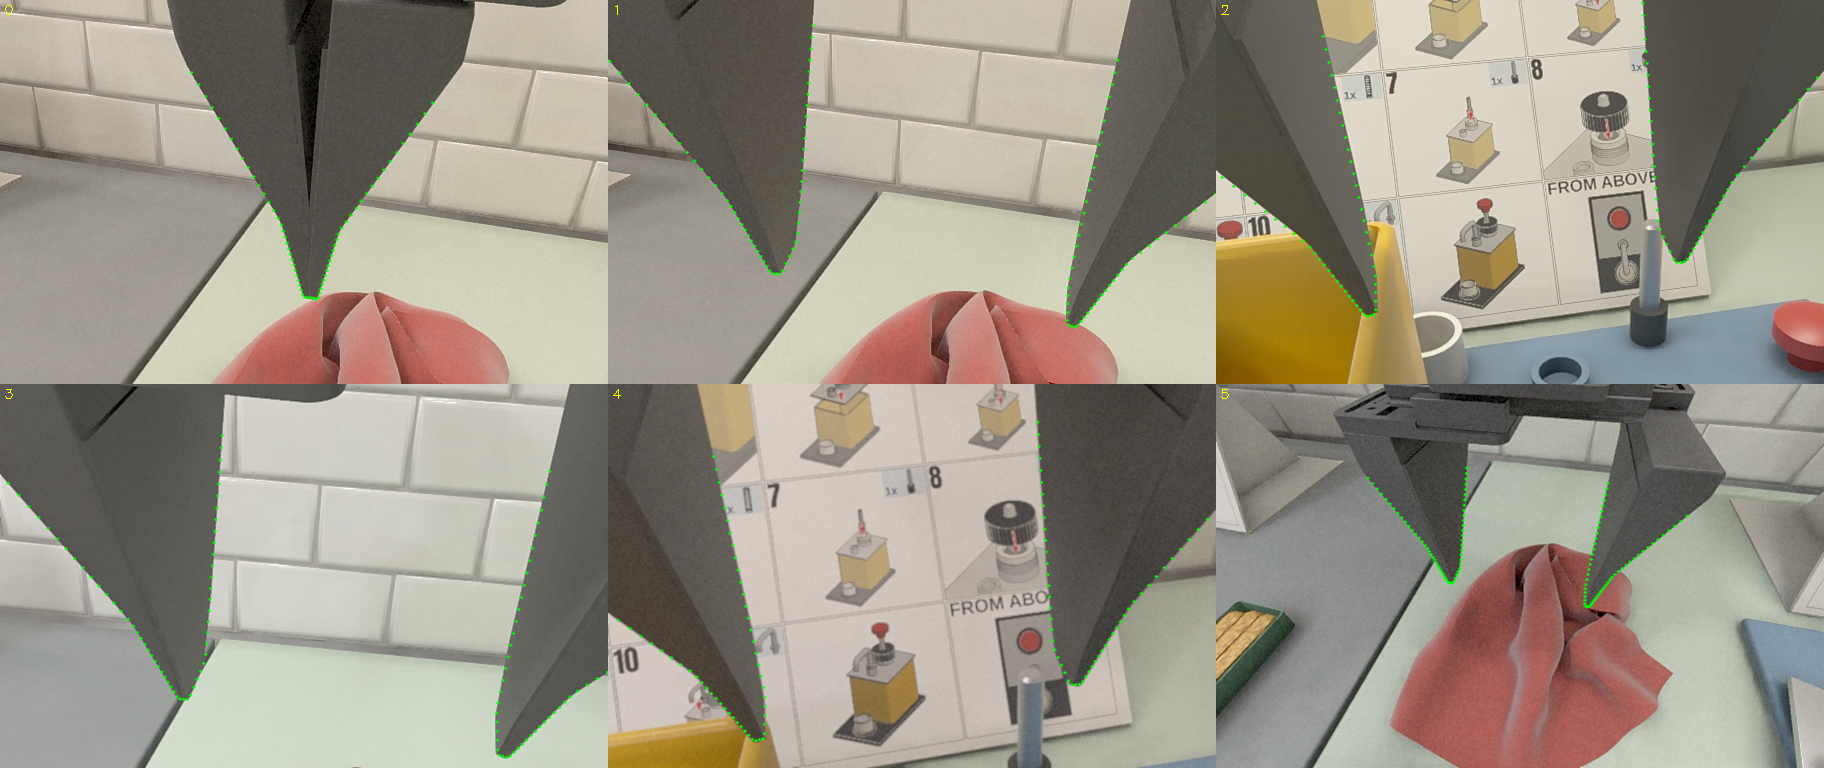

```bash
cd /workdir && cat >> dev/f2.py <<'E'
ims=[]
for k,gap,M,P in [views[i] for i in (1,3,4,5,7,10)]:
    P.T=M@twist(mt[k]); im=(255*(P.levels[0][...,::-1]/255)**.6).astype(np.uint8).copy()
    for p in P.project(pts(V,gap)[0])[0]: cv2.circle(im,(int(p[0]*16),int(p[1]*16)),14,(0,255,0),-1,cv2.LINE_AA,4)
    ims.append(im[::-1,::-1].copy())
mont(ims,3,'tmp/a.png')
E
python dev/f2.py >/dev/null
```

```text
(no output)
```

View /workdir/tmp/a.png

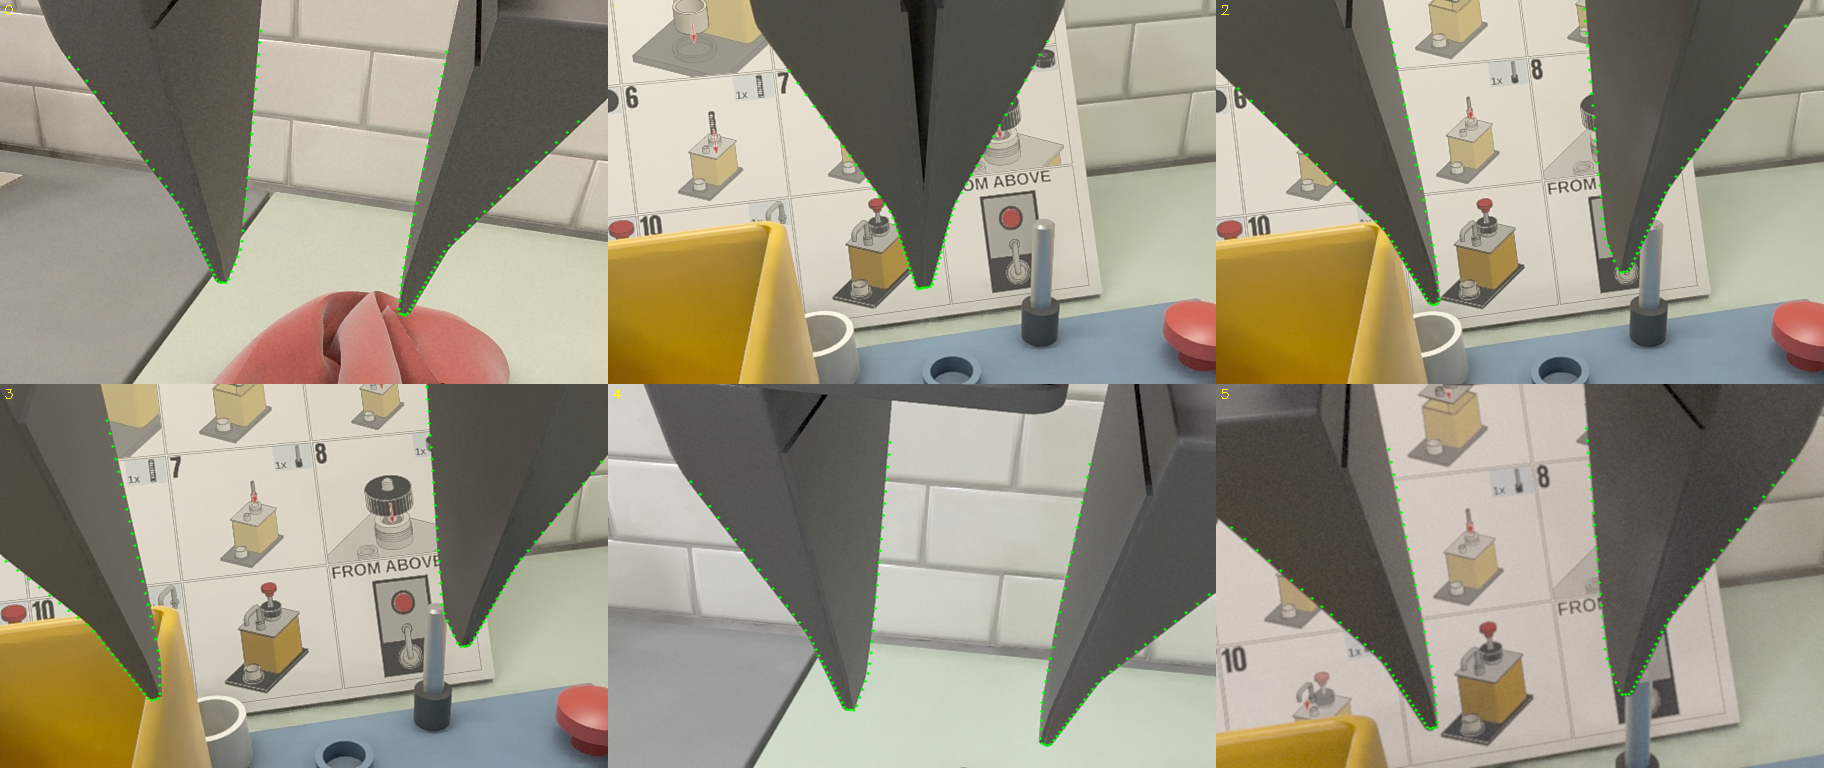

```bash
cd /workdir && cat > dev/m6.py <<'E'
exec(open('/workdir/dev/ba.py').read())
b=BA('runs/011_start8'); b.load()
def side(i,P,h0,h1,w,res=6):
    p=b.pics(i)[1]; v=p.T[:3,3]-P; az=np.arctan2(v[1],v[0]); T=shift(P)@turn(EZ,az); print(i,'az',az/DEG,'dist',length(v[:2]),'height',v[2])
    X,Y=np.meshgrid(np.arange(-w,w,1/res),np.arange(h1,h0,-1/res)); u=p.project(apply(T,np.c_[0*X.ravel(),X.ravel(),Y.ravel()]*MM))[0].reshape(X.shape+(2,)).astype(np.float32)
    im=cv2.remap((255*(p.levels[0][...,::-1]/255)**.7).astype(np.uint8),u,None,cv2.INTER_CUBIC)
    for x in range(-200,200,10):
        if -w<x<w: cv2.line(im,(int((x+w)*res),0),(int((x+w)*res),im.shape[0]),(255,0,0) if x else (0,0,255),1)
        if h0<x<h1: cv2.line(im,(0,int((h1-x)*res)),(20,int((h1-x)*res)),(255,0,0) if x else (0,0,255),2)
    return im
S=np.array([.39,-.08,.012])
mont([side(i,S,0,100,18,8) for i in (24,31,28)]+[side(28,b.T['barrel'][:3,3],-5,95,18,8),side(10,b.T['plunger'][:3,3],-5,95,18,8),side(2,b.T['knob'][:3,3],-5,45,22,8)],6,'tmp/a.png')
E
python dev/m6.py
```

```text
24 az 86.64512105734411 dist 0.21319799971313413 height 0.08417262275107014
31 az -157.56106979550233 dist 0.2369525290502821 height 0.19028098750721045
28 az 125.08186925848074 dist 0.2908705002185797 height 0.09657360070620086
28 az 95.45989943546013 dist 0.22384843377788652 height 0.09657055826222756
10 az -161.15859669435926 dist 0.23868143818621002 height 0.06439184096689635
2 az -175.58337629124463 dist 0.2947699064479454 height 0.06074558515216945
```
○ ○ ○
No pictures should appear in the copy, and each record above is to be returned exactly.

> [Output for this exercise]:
```bash
cd /workdir && cat >> dev/f2.py <<'E'
ims=[]
for k,gap,M,P in [views[i] for i in (1,3,4,5,7,10)]:
    P.T=M@twist(mt[k]); im=(255*(P.levels[0][...,::-1]/255)**.6).astype(np.uint8).copy()
    for p in P.project(pts(V,gap)[0])[0]: cv2.circle(im,(int(p[0]*16),int(p[1]*16)),14,(0,255,0),-1,cv2.LINE_AA,4)
    ims.append(im[::-1,::-1].copy())
mont(ims,3,'tmp/a.png')
E
python dev/f2.py >/dev/null
```

```text
(no output)
```

View /workdir/tmp/a.png


```bash
cd /workdir && cat > dev/m6.py <<'E'
exec(open('/workdir/dev/ba.py').read())
b=BA('runs/011_start8'); b.load()
def side(i,P,h0,h1,w,res=6):
    p=b.pics(i)[1]; v=p.T[:3,3]-P; az=np.arctan2(v[1],v[0]); T=shift(P)@turn(EZ,az); print(i,'az',az/DEG,'dist',length(v[:2]),'height',v[2])
    X,Y=np.meshgrid(np.arange(-w,w,1/res),np.arange(h1,h0,-1/res)); u=p.project(apply(T,np.c_[0*X.ravel(),X.ravel(),Y.ravel()]*MM))[0].reshape(X.shape+(2,)).astype(np.float32)
    im=cv2.remap((255*(p.levels[0][...,::-1]/255)**.7).astype(np.uint8),u,None,cv2.INTER_CUBIC)
    for x in range(-200,200,10):
        if -w<x<w: cv2.line(im,(int((x+w)*res),0),(int((x+w)*res),im.shape[0]),(255,0,0) if x else (0,0,255),1)
        if h0<x<h1: cv2.line(im,(0,int((h1-x)*res)),(20,int((h1-x)*res)),(255,0,0) if x else (0,0,255),2)
    return im
S=np.array([.39,-.08,.012])
mont([side(i,S,0,100,18,8) for i in (24,31,28)]+[side(28,b.T['barrel'][:3,3],-5,95,18,8),side(10,b.T['plunger'][:3,3],-5,95,18,8),side(2,b.T['knob'][:3,3],-5,45,22,8)],6,'tmp/a.png')
E
python dev/m6.py
```

```text
24 az 86.64512105734411 dist 0.21319799971313413 height 0.08417262275107014
31 az -157.56106979550233 dist 0.2369525290502821 height 0.19028098750721045
28 az 125.08186925848074 dist 0.2908705002185797 height 0.09657360070620086
28 az 95.45989943546013 dist 0.22384843377788652 height 0.09657055826222756
10 az -161.15859669435926 dist 0.23868143818621002 height 0.06439184096689635
2 az -175.58337629124463 dist 0.2947699064479454 height 0.06074558515216945
```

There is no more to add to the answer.